This is part of our series on how to “Savor Safely.”
From time to time we will write about using alcohol, or even creating your own alcoholic beverages. We try to balance what we write about, knowing that roughly 50 percent of the world population consumes alcohol on a regular basis. Your editor has lost family members to alcoholism, and has a number of friends in AA, so we try to be sensitive to the issues.
An alcoholic drink is a drink that contains ethanol, a type of alcohol produced by fermentation of grains, fruits, and/or other sources of sugar. In the Southwest, a number of our native plants produce easily fermentable fruits (saguaro, prickly pear) or are world famous for their special flavor (the tequila agave).
Here in the Southwest, there is archaeological evidence of alcohol fermentation as long as 9000 years ago. In Europe, late Stone Age jugs indicate that intentionally fermented drinks existed in the Neolithic period, roughly 12,000 years ago. The consumption of alcohol plays an important social role in many cultures across time and space.
In the human body, alcohol is a depressant. Low doses of alcohol can cause euphoria, reduce anxiety, and increase sociability. In higher doses, it causes drunkenness, stupor, unconsciousness or death. Long-term use can lead to alcohol abuse, cancer, physical dependence and alcoholism.
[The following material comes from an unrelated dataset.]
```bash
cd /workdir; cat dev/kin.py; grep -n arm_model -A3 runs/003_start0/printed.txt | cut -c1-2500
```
Using Alcohol to Savor the Southwest
Beer, Cider, Kombucha, Mead, and Wine
These alcoholic beverages can all be easily made at home without special equipment. We will occasionally share recipes for these products. Alcoholic content ranges from 0.5 percent alcohol by volume (ABV) for kombucha to roughly 16 percent for fruit wines.
Wine in Cooking
As well as a drink with the meal, wine is important in cuisine as a flavor agent, primarily in stocks and braising, since its acidity brings balance to rich savory or sweet dishes. Wine reduction or sauce is an example of wine in cooking. Wine “reduction” is when wine is reduced to a sauce by cooking it. It is called a reduction because the heat boils off some of the water and most of the more volatile alcohol, leaving a more concentrated, wine-flavored sauce.
Cordials and Liqueurs
Cordials are based on alcohol in which certain herbs, spices, or other ingredients are allowed to steep. Originally, cordials were medicines for the heart (cor in Latin), prescribed in small doses. This evolved to medicines to invigorate and revitalize the heart, body, and spirit – as well as cure diseases. By the 18th century cordials were being imbibed for their intoxicating effects and medicinal virtues, and were fast becoming recreational drinks, the name eventually evolving into “liqueurs.”
Apéritifs and Digestifs
An apéritif is any alcoholic beverage usually served before a meal to stimulate the appetite, while a digestif is any alcoholic beverage served after a meal for the stated purpose of improving digestion. Fortified wine, liqueurs, and dry champagne are common apéritifs. Because apéritifs are served before dining, they are usually dry rather than sweet. Digestifs include herb-infused spirits and fortified wines.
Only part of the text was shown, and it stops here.